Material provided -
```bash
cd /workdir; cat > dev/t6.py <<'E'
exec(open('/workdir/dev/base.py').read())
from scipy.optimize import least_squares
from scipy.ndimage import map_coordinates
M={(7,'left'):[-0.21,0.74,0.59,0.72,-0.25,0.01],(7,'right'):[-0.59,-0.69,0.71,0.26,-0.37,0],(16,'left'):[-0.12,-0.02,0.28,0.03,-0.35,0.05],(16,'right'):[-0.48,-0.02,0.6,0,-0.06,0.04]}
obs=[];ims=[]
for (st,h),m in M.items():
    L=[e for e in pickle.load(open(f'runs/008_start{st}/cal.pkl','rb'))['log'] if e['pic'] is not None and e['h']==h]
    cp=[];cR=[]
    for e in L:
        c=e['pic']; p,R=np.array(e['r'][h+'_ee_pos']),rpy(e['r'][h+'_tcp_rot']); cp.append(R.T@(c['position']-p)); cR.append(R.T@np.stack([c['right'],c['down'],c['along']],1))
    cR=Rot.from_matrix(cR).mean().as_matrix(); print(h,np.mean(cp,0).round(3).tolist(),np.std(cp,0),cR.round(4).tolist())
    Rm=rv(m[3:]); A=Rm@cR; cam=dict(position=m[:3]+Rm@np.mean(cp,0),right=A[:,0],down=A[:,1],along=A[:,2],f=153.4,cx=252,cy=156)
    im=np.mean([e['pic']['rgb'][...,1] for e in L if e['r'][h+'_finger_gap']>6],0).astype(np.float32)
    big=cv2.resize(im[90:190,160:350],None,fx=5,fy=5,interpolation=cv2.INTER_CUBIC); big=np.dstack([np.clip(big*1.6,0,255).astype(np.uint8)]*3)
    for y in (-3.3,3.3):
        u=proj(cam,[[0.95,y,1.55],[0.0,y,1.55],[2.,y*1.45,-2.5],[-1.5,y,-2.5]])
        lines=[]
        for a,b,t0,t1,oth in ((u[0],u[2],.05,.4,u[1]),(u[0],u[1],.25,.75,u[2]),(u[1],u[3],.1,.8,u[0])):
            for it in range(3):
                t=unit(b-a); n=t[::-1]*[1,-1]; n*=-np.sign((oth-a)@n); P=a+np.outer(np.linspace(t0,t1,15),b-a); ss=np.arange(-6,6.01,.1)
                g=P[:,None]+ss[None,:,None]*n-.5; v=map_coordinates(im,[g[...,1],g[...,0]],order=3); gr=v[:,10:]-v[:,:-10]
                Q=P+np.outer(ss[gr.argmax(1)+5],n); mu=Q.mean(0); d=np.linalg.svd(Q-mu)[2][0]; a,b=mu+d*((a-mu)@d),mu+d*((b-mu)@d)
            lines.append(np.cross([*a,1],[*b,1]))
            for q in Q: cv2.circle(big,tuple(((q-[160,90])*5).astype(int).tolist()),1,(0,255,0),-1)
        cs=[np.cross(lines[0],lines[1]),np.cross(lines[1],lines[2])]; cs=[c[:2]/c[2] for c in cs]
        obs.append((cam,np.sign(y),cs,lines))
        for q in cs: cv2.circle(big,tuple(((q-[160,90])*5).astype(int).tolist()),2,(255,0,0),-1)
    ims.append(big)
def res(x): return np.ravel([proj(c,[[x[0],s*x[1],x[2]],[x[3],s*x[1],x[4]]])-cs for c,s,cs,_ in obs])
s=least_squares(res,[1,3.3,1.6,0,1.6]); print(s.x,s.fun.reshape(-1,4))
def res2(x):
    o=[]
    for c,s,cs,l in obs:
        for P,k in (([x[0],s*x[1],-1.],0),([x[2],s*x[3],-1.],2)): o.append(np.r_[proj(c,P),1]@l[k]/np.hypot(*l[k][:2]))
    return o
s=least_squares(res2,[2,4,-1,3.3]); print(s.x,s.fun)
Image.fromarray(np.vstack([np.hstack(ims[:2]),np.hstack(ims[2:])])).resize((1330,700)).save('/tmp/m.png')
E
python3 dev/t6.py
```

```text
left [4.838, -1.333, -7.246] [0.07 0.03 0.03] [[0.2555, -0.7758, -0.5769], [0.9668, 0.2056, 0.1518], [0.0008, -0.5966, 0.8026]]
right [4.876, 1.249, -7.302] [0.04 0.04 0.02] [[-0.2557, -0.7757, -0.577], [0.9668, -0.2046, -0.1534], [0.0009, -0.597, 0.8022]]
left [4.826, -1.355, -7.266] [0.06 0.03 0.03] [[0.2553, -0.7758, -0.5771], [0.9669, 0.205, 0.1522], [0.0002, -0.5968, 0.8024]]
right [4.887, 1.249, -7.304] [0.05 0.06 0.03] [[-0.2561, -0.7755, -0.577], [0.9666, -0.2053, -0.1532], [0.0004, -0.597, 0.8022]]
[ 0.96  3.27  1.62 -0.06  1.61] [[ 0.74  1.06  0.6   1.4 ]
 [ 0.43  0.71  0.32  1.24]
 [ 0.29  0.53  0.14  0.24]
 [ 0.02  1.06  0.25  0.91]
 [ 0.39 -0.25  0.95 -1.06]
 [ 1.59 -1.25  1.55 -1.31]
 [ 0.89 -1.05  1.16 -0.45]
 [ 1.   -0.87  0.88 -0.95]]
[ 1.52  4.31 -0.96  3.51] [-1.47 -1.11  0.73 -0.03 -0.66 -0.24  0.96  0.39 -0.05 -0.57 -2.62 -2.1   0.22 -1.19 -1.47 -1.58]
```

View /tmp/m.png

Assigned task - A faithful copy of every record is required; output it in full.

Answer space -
```bash
cd /workdir; cat > dev/t6.py <<'E'
exec(open('/workdir/dev/base.py').read())
from scipy.optimize import least_squares
from scipy.ndimage import map_coordinates
M={(7,'left'):[-0.21,0.74,0.59,0.72,-0.25,0.01],(7,'right'):[-0.59,-0.69,0.71,0.26,-0.37,0],(16,'left'):[-0.12,-0.02,0.28,0.03,-0.35,0.05],(16,'right'):[-0.48,-0.02,0.6,0,-0.06,0.04]}
obs=[];ims=[]
for (st,h),m in M.items():
    L=[e for e in pickle.load(open(f'runs/008_start{st}/cal.pkl','rb'))['log'] if e['pic'] is not None and e['h']==h]
    cp=[];cR=[]
    for e in L:
        c=e['pic']; p,R=np.array(e['r'][h+'_ee_pos']),rpy(e['r'][h+'_tcp_rot']); cp.append(R.T@(c['position']-p)); cR.append(R.T@np.stack([c['right'],c['down'],c['along']],1))
    cR=Rot.from_matrix(cR).mean().as_matrix(); print(h,np.mean(cp,0).round(3).tolist(),np.std(cp,0),cR.round(4).tolist())
    Rm=rv(m[3:]); A=Rm@cR; cam=dict(position=m[:3]+Rm@np.mean(cp,0),right=A[:,0],down=A[:,1],along=A[:,2],f=153.4,cx=252,cy=156)
    im=np.mean([e['pic']['rgb'][...,1] for e in L if e['r'][h+'_finger_gap']>6],0).astype(np.float32)
    big=cv2.resize(im[90:190,160:350],None,fx=5,fy=5,interpolation=cv2.INTER_CUBIC); big=np.dstack([np.clip(big*1.6,0,255).astype(np.uint8)]*3)
    for y in (-3.3,3.3):
        u=proj(cam,[[0.95,y,1.55],[0.0,y,1.55],[2.,y*1.45,-2.5],[-1.5,y,-2.5]])
        lines=[]
        for a,b,t0,t1,oth in ((u[0],u[2],.05,.4,u[1]),(u[0],u[1],.25,.75,u[2]),(u[1],u[3],.1,.8,u[0])):
            for it in range(3):
                t=unit(b-a); n=t[::-1]*[1,-1]; n*=-np.sign((oth-a)@n); P=a+np.outer(np.linspace(t0,t1,15),b-a); ss=np.arange(-6,6.01,.1)
                g=P[:,None]+ss[None,:,None]*n-.5; v=map_coordinates(im,[g[...,1],g[...,0]],order=3); gr=v[:,10:]-v[:,:-10]
                Q=P+np.outer(ss[gr.argmax(1)+5],n); mu=Q.mean(0); d=np.linalg.svd(Q-mu)[2][0]; a,b=mu+d*((a-mu)@d),mu+d*((b-mu)@d)
            lines.append(np.cross([*a,1],[*b,1]))
            for q in Q: cv2.circle(big,tuple(((q-[160,90])*5).astype(int).tolist()),1,(0,255,0),-1)
        cs=[np.cross(lines[0],lines[1]),np.cross(lines[1],lines[2])]; cs=[c[:2]/c[2] for c in cs]
        obs.append((cam,np.sign(y),cs,lines))
        for q in cs: cv2.circle(big,tuple(((q-[160,90])*5).astype(int).tolist()),2,(255,0,0),-1)
    ims.append(big)
def res(x): return np.ravel([proj(c,[[x[0],s*x[1],x[2]],[x[3],s*x[1],x[4]]])-cs for c,s,cs,_ in obs])
s=least_squares(res,[1,3.3,1.6,0,1.6]); print(s.x,s.fun.reshape(-1,4))
def res2(x):
    o=[]
    for c,s,cs,l in obs:
        for P,k in (([x[0],s*x[1],-1.],0),([x[2],s*x[3],-1.],2)): o.append(np.r_[proj(c,P),1]@l[k]/np.hypot(*l[k][:2]))
    return o
s=least_squares(res2,[2,4,-1,3.3]); print(s.x,s.fun)
Image.fromarray(np.vstack([np.hstack(ims[:2]),np.hstack(ims[2:])])).resize((1330,700)).save('/tmp/m.png')
E
python3 dev/t6.py
```

```text
left [4.838, -1.333, -7.246] [0.07 0.03 0.03] [[0.2555, -0.7758, -0.5769], [0.9668, 0.2056, 0.1518], [0.0008, -0.5966, 0.8026]]
right [4.876, 1.249, -7.302] [0.04 0.04 0.02] [[-0.2557, -0.7757, -0.577], [0.9668, -0.2046, -0.1534], [0.0009, -0.597, 0.8022]]
left [4.826, -1.355, -7.266] [0.06 0.03 0.03] [[0.2553, -0.7758, -0.5771], [0.9669, 0.205, 0.1522], [0.0002, -0.5968, 0.8024]]
right [4.887, 1.249, -7.304] [0.05 0.06 0.03] [[-0.2561, -0.7755, -0.577], [0.9666, -0.2053, -0.1532], [0.0004, -0.597, 0.8022]]
[ 0.96  3.27  1.62 -0.06  1.61] [[ 0.74  1.06  0.6   1.4 ]
 [ 0.43  0.71  0.32  1.24]
 [ 0.29  0.53  0.14  0.24]
 [ 0.02  1.06  0.25  0.91]
 [ 0.39 -0.25  0.95 -1.06]
 [ 1.59 -1.25  1.55 -1.31]
 [ 0.89 -1.05  1.16 -0.45]
 [ 1.   -0.87  0.88 -0.95]]
[ 1.52  4.31 -0.96  3.51] [-1.47 -1.11  0.73 -0.03 -0.66 -0.24  0.96  0.39 -0.05 -0.57 -2.62 -2.1   0.22 -1.19 -1.47 -1.58]
```

View /tmp/m.png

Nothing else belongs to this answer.